Buchan saw Hal’s sudden smile at her touch
as a glittering curve of leering triumph against him and all his walls broke. With a sharp cry, almost the scream of a girl, he raked the sides of the great warhorse; taken by surprise, it reared and pawed, then surged forward. Buchan’s blade was raised high and capable of striking Hal’s ankles, bringing him tumbling off the steps.
A dark shape slammed his horse on one shoulder, sending it skittering sideways. Davy Scott saw Patrick of Dunbar’s furious face as he balked Buchan’s horse with his own and he brought up the spanned latchbow he’d held, quiet and hidden, down one side of his horse, away from the sharp eyes of Sim Craw; if he shot Hal of Herdmanston now, Buchan would reward him richly…
‘Stay yer hand,’ Patrick of Dunbar bellowed furiously at Buchan. ‘This is a truce, by God.’

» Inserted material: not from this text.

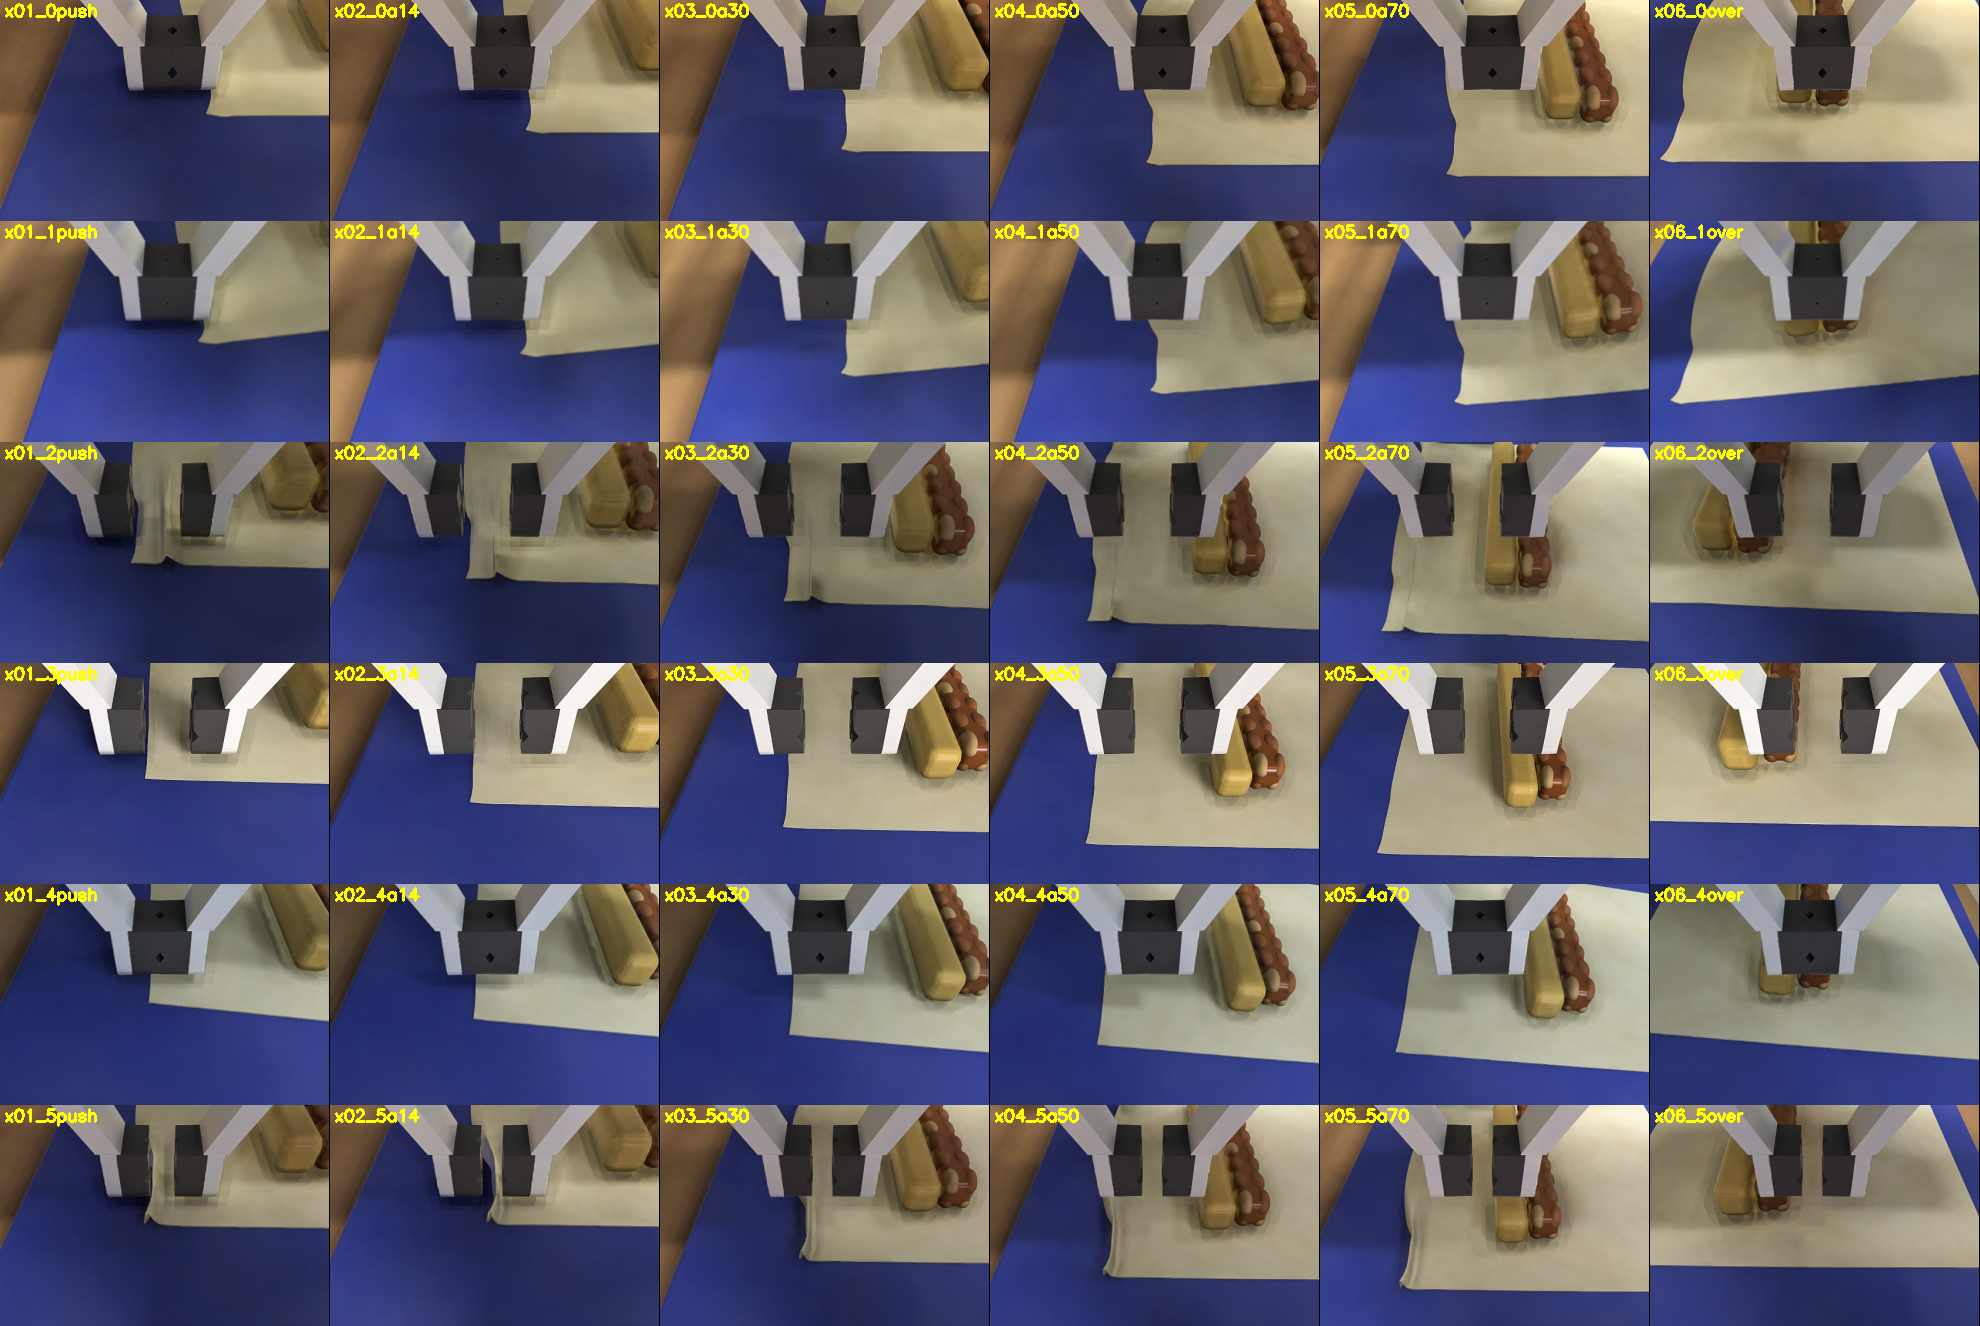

For a moment, it seemed the unthinkable would happen and that Buchan would strike the son of the Earl of March — then the arrow hissed, snaking over the heads of everyone, so that only a few saw it and fewer still cried out and reached for weapons. By the time hand was on hilt, though, the best shot the Dog Boy ever did struck Davy Scott on his top lip and drove straight through his head, slicing his brainstem in two.
As if someone had cut all the strings of him, he simply flopped, slid sideways and toppled off the horse, the latchbow falling free; it hit the ground and went off, so that the bolt wasped over ducking heads.
There was yelling and confusion; Hal slid Isabel backwards into the keep, covered by Sim’s crossbow, while Patrick of Dunbar bellowed at Buchan and everyone around him to stay their hand.
With a final savage wrench that took Bradacus’ head back with a protesting whine, the Earl of Buchan reined round and trotted off, the old warhorse stepping delicately over Davy Scott’s body, which Buchan never once looked at.
They came on in a rush an hour later. The rain had stopped and enough sun came out to steam the ground and bring out a rash of insects, which caused the horses to fret and quiver at their tethers; they were useless in this event and could only stand fast and be bitten.